Photography offers many surprises. At some point in your journey, you’ll likely end up with happy accidents, such as unintentionally capturing backlit silhouettes.
But what if you want to purposefully photograph these shadowy figures? The good news is that you don’t have to rely purely on chance to capture them. We'll show you just how easy it can be to capture stunning shots with just a few simple tips.
To create a silhouette, your subject should be between yourself and the light source. Also known as backlighting, this technique reduces your subject to a black outline with its details obscured by shadow.
One of the best sources of light, of course, is the sun, especially during golden hour. Since the sun is at its lowest on the horizon during this time, it produces richer, more dramatic outlines. Everything also seems more magical when you combine silhouettes with the backdrop of a golden sky. The contrast they create together makes everything look striking and even otherworldly.

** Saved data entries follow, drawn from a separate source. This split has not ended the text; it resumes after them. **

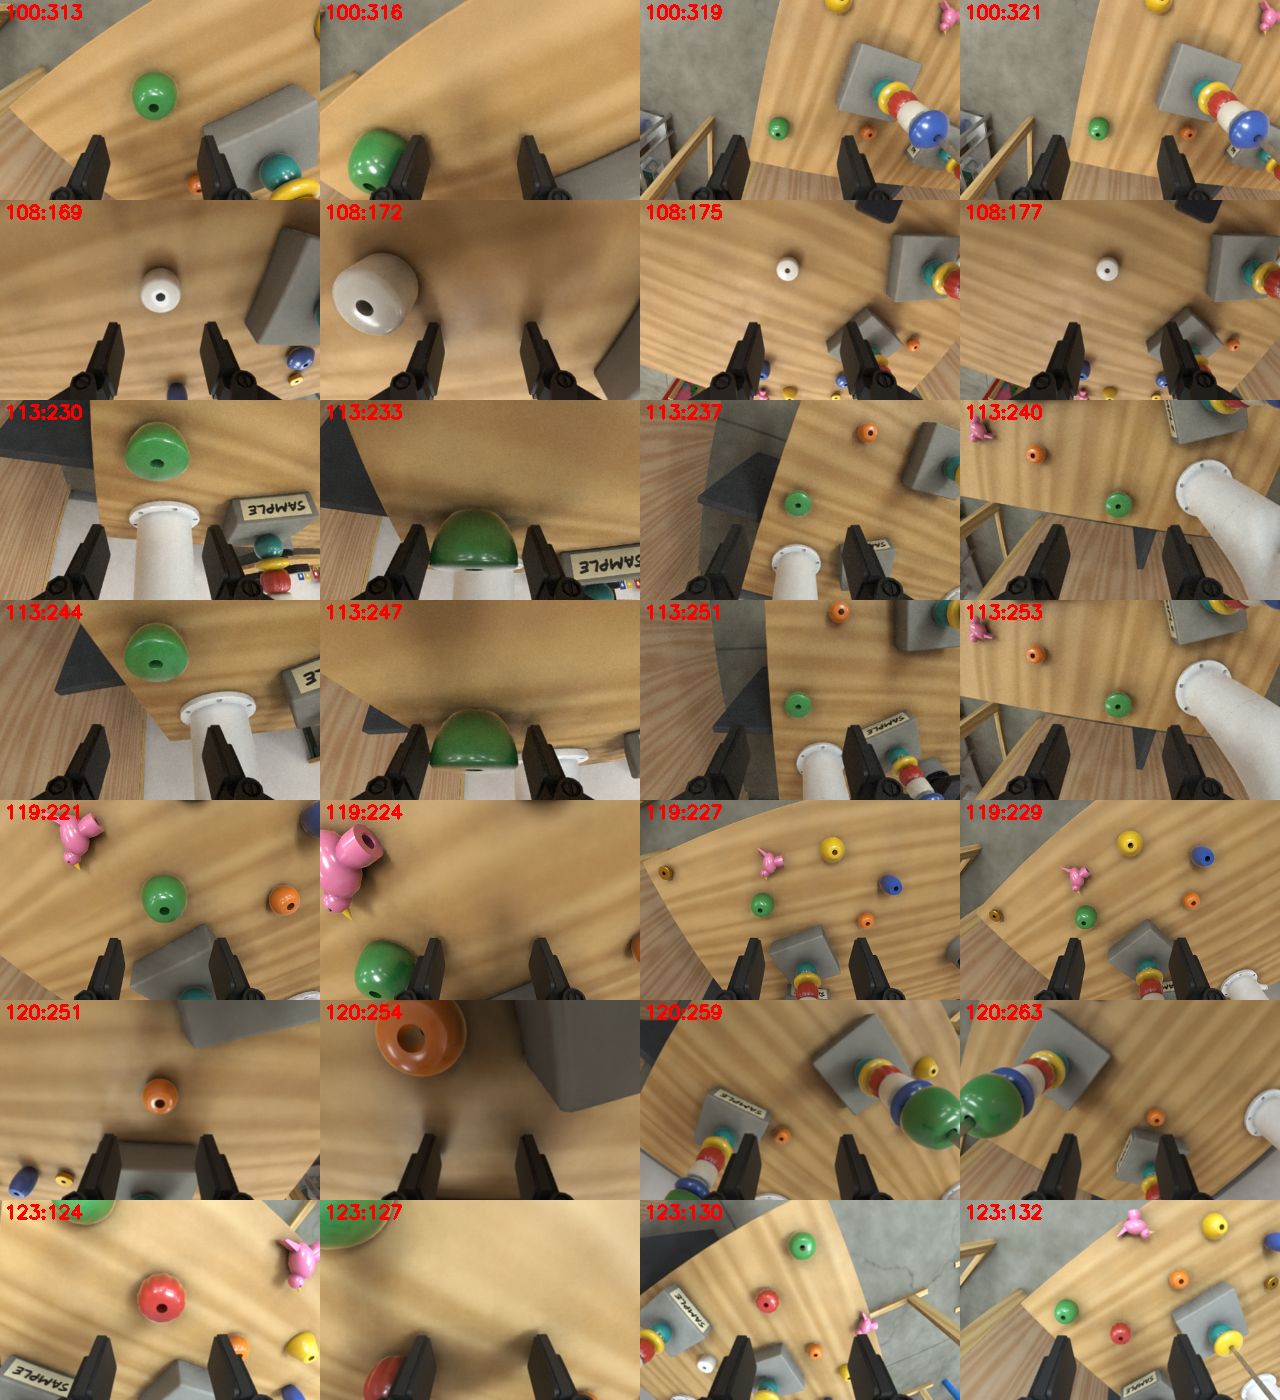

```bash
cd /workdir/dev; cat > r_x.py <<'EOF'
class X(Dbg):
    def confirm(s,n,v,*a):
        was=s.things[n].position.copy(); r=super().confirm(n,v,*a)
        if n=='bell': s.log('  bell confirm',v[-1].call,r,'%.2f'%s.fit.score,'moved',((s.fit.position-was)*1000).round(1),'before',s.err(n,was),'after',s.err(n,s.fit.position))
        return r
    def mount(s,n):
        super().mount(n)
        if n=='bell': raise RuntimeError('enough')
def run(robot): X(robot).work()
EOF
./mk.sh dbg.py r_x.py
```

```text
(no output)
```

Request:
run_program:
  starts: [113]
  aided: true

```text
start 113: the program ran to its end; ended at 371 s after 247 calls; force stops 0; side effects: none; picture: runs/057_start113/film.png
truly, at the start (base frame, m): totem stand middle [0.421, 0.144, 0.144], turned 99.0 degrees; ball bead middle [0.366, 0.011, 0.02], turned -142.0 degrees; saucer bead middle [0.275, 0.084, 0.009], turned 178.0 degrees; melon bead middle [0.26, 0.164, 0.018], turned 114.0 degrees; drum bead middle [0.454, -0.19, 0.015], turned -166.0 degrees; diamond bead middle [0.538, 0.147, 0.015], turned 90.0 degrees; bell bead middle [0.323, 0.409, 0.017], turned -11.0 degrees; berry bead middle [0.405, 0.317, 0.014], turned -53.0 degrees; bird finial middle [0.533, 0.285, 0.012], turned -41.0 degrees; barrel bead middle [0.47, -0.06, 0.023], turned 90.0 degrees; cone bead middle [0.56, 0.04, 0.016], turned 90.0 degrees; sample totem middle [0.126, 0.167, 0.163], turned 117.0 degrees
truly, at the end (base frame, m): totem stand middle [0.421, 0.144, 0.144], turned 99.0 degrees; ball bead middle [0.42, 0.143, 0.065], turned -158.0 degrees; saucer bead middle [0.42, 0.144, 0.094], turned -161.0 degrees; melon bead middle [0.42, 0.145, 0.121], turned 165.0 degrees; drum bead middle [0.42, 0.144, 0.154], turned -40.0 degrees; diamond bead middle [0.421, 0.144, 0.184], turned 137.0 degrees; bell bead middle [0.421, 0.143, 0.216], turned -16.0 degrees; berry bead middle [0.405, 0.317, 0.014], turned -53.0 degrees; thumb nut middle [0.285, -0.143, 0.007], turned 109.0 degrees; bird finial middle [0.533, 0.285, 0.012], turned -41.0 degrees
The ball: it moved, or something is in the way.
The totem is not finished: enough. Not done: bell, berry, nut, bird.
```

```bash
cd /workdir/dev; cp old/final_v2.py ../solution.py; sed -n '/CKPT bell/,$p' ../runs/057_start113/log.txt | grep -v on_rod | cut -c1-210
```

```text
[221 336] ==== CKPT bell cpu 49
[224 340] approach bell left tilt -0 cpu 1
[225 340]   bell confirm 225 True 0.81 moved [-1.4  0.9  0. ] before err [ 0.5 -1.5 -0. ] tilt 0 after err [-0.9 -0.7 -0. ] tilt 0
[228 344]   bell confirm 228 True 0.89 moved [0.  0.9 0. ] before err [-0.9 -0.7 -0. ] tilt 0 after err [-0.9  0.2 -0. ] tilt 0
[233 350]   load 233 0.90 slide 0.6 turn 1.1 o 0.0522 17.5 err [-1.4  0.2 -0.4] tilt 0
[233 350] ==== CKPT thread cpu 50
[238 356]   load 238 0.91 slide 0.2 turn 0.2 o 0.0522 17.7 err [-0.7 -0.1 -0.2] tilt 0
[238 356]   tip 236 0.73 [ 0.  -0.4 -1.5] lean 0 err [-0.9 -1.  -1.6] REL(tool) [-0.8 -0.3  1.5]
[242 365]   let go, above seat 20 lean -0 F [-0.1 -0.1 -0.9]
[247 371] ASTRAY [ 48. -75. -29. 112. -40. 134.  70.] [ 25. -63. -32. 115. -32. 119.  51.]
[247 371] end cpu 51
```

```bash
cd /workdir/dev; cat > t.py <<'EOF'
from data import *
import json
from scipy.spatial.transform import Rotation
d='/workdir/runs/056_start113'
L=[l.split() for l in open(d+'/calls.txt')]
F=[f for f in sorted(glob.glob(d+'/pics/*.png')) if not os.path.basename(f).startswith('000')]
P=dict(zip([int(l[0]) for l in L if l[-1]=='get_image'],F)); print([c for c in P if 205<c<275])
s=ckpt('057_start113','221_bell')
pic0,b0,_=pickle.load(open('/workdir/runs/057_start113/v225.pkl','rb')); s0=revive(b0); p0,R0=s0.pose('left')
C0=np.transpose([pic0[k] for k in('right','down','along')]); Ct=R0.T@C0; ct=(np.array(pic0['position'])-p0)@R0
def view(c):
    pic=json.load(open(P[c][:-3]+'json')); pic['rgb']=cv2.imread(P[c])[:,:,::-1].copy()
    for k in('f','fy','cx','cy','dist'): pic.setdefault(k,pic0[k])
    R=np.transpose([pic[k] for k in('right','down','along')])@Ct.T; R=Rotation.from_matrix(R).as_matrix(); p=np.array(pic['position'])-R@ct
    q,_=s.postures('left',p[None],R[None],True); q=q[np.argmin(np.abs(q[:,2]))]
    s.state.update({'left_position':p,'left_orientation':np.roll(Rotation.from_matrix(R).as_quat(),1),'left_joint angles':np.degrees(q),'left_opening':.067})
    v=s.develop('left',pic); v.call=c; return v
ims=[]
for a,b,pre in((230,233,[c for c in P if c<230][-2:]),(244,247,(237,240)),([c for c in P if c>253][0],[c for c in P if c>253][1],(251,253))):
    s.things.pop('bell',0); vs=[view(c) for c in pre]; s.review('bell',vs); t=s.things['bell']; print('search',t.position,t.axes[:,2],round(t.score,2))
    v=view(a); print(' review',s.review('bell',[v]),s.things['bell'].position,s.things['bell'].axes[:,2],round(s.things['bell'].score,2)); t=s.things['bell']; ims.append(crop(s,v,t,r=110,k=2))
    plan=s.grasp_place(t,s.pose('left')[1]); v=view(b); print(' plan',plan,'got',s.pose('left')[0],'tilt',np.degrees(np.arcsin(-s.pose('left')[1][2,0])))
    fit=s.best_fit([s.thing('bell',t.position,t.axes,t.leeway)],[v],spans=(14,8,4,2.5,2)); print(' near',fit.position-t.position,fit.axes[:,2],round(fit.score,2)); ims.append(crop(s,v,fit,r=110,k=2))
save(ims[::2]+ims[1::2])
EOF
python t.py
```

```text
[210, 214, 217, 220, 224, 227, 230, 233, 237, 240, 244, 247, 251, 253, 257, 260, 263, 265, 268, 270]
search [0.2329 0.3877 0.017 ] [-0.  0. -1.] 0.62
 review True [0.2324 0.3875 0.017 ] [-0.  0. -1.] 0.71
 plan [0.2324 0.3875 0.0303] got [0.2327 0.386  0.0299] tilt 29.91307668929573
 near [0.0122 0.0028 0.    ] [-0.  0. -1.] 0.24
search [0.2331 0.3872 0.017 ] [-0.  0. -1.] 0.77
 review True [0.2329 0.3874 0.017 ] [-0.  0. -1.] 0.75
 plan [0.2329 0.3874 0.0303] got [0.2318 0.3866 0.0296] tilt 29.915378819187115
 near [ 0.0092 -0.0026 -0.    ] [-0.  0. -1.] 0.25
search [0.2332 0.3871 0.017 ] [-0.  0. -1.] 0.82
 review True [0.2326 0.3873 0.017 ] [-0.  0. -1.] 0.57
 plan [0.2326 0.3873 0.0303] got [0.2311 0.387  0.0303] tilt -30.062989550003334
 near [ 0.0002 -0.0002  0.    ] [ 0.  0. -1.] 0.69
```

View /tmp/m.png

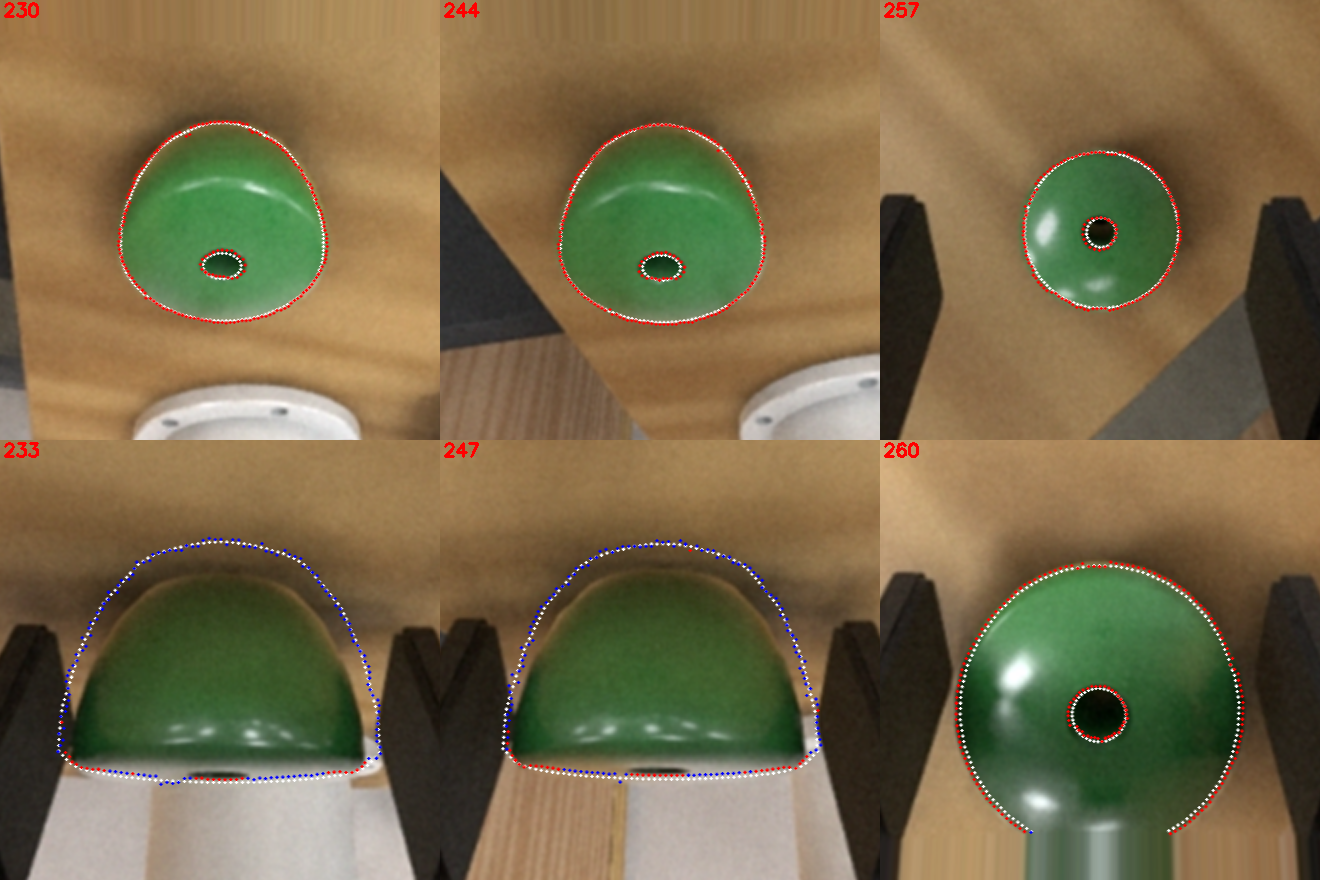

Of course, you can also easily capture silhouettes at night—against the moonlight, a twilight sky, a street lamp, or even neon street signs.
As long as you’re against the light source, you’re sure to capture a silhouette. Just remember, the brighter the light source, the higher the contrast and the sharper the details that will be produced.
When you photograph silhouettes, choose subjects with outlines that are easily recognizable. Avoid subjects that look like big black blocks in your photo. Instead, look for figures in poses that give away clues as to what they are—limbs that are outstretched or a profile shot that clearly highlights their posture.
When asking your subjects to pose, try asking them to exaggerate the space between their bodies—with arms in the air or legs in a wide stance— so that their body parts easier to distinguish. This way, your viewers don’t have to guess if they’re looking at a human figure or an inanimate object.
Keep your background as simple as possible to make the image easier for your viewers to process. This is crucial, especially since they have to look at outlines that lack any distinguishable features.
If there are additional objects in the background, this might further confuse viewers about what they’re looking at. Keep your image clean. If you have more than one subject, space them out evenly so that they don’t clutter your shot. Don’t give your viewers a headache trying to decipher what’s in the photo.
Since you're not including the details of your subject, you'll need to make their outlines look sharp. To keep everything in focus, try using a small aperture and creating a larger depth of field.
One way to do this is to set your camera to Aperture Priority. The value you select will mostly depend on the amount of available light you have, but somewhere between f/8 to f/16 usually works. If you have sufficient illumination, then use f/16. However, if it’s getting a little bit too dark, use f/8, instead.
Thankfully, in Aperture Priority mode, you don’t need to worry about shutter speed because the camera adjusts it for you. Just try not to go below 1/60th of a second. Otherwise, you’ll start seeing motion blur which defeats the purpose of keeping everything sharp.
Apart from producing a deep focus, using a narrow aperture also limits the amount of light coming into the camera. Consequently, you’ll have better chances of creating darker silhouettes because the lens doesn't pick up enough light from the dark areas of the photo.
Most modern cameras are actually so good at metering that they automatically compensate if your subject is backlit. So, instead of producing a silhouette, the object you’re photographing ends up properly exposed—which isn't what you want in this situation.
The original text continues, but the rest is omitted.